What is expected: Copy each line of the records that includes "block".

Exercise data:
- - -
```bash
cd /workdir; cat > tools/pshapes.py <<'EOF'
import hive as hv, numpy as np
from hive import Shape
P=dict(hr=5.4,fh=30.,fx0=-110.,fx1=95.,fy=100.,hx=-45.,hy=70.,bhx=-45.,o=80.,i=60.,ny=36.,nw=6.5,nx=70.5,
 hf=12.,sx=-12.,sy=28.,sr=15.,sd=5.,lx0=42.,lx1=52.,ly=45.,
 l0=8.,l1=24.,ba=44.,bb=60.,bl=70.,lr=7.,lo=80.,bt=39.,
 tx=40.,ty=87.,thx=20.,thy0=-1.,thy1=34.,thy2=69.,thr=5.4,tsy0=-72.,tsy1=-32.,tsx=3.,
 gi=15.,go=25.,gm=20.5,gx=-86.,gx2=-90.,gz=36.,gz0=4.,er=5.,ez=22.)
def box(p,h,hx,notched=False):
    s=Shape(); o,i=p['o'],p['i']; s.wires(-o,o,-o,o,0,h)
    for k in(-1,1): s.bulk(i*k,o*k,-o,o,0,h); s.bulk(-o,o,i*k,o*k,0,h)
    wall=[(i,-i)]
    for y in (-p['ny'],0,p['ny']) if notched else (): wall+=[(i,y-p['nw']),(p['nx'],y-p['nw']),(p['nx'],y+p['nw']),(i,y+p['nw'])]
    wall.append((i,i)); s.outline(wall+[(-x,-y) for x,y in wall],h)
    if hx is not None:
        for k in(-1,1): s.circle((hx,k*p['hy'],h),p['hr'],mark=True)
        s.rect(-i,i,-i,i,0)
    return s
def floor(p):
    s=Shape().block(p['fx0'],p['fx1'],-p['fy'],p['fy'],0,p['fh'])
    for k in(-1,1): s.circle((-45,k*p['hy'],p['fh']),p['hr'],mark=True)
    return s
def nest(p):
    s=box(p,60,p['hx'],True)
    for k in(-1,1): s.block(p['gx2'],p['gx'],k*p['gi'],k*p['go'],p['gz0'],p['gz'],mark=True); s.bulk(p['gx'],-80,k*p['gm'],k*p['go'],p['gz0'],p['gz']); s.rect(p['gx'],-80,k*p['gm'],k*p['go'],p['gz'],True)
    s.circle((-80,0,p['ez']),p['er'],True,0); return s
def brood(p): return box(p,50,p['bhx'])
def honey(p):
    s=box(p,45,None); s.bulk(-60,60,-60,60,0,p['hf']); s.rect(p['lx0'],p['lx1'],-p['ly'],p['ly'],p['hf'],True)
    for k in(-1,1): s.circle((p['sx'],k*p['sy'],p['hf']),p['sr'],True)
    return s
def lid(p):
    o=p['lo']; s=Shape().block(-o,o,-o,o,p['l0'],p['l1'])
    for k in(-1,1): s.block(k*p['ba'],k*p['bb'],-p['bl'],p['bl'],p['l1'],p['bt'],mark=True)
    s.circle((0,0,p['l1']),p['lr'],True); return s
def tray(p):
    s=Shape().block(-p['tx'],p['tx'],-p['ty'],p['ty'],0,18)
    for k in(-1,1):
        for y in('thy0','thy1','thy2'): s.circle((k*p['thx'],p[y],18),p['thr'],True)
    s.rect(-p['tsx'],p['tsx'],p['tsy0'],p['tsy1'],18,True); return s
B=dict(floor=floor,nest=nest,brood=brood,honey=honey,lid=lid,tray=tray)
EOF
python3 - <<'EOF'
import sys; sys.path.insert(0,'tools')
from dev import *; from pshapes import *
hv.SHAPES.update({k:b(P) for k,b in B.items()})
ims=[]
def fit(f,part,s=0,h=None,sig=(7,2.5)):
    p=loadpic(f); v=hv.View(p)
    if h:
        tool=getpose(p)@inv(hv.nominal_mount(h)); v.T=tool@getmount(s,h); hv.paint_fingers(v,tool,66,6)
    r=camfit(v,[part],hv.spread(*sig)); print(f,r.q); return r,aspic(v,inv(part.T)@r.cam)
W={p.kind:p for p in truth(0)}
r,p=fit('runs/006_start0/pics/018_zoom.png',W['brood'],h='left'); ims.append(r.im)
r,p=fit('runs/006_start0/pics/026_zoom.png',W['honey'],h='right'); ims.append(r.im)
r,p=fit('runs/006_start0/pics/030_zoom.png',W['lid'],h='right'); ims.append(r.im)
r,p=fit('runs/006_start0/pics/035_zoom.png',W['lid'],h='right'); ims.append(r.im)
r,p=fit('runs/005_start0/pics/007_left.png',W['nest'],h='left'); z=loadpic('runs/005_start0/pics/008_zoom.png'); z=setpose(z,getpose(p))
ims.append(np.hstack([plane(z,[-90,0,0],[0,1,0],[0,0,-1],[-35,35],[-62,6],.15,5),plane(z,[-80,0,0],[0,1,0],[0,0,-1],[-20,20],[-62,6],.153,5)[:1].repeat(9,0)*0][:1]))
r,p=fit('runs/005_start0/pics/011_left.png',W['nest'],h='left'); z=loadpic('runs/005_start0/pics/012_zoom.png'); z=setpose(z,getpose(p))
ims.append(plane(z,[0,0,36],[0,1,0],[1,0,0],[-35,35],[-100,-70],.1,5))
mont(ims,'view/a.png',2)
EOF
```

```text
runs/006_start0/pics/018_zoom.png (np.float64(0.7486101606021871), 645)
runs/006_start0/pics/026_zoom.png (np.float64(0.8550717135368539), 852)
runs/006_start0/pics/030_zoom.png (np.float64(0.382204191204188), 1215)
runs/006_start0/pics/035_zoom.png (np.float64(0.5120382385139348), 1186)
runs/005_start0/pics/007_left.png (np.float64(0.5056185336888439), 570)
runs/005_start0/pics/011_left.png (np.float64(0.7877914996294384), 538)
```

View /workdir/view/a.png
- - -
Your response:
    s=Shape().block(p['fx0'],p['fx1'],-p['fy'],p['fy'],0,p['fh'])
    for k in(-1,1): s.block(p['gx2'],p['gx'],k*p['gi'],k*p['go'],p['gz0'],p['gz'],mark=True); s.bulk(p['gx'],-80,k*p['gm'],k*p['go'],p['gz0'],p['gz']); s.rect(p['gx'],-80,k*p['gm'],k*p['go'],p['gz'],True)
    o=p['lo']; s=Shape().block(-o,o,-o,o,p['l0'],p['l1'])
    for k in(-1,1): s.block(k*p['ba'],k*p['bb'],-p['bl'],p['bl'],p['l1'],p['bt'],mark=True)
    s=Shape().block(-p['tx'],p['tx'],-p['ty'],p['ty'],0,18)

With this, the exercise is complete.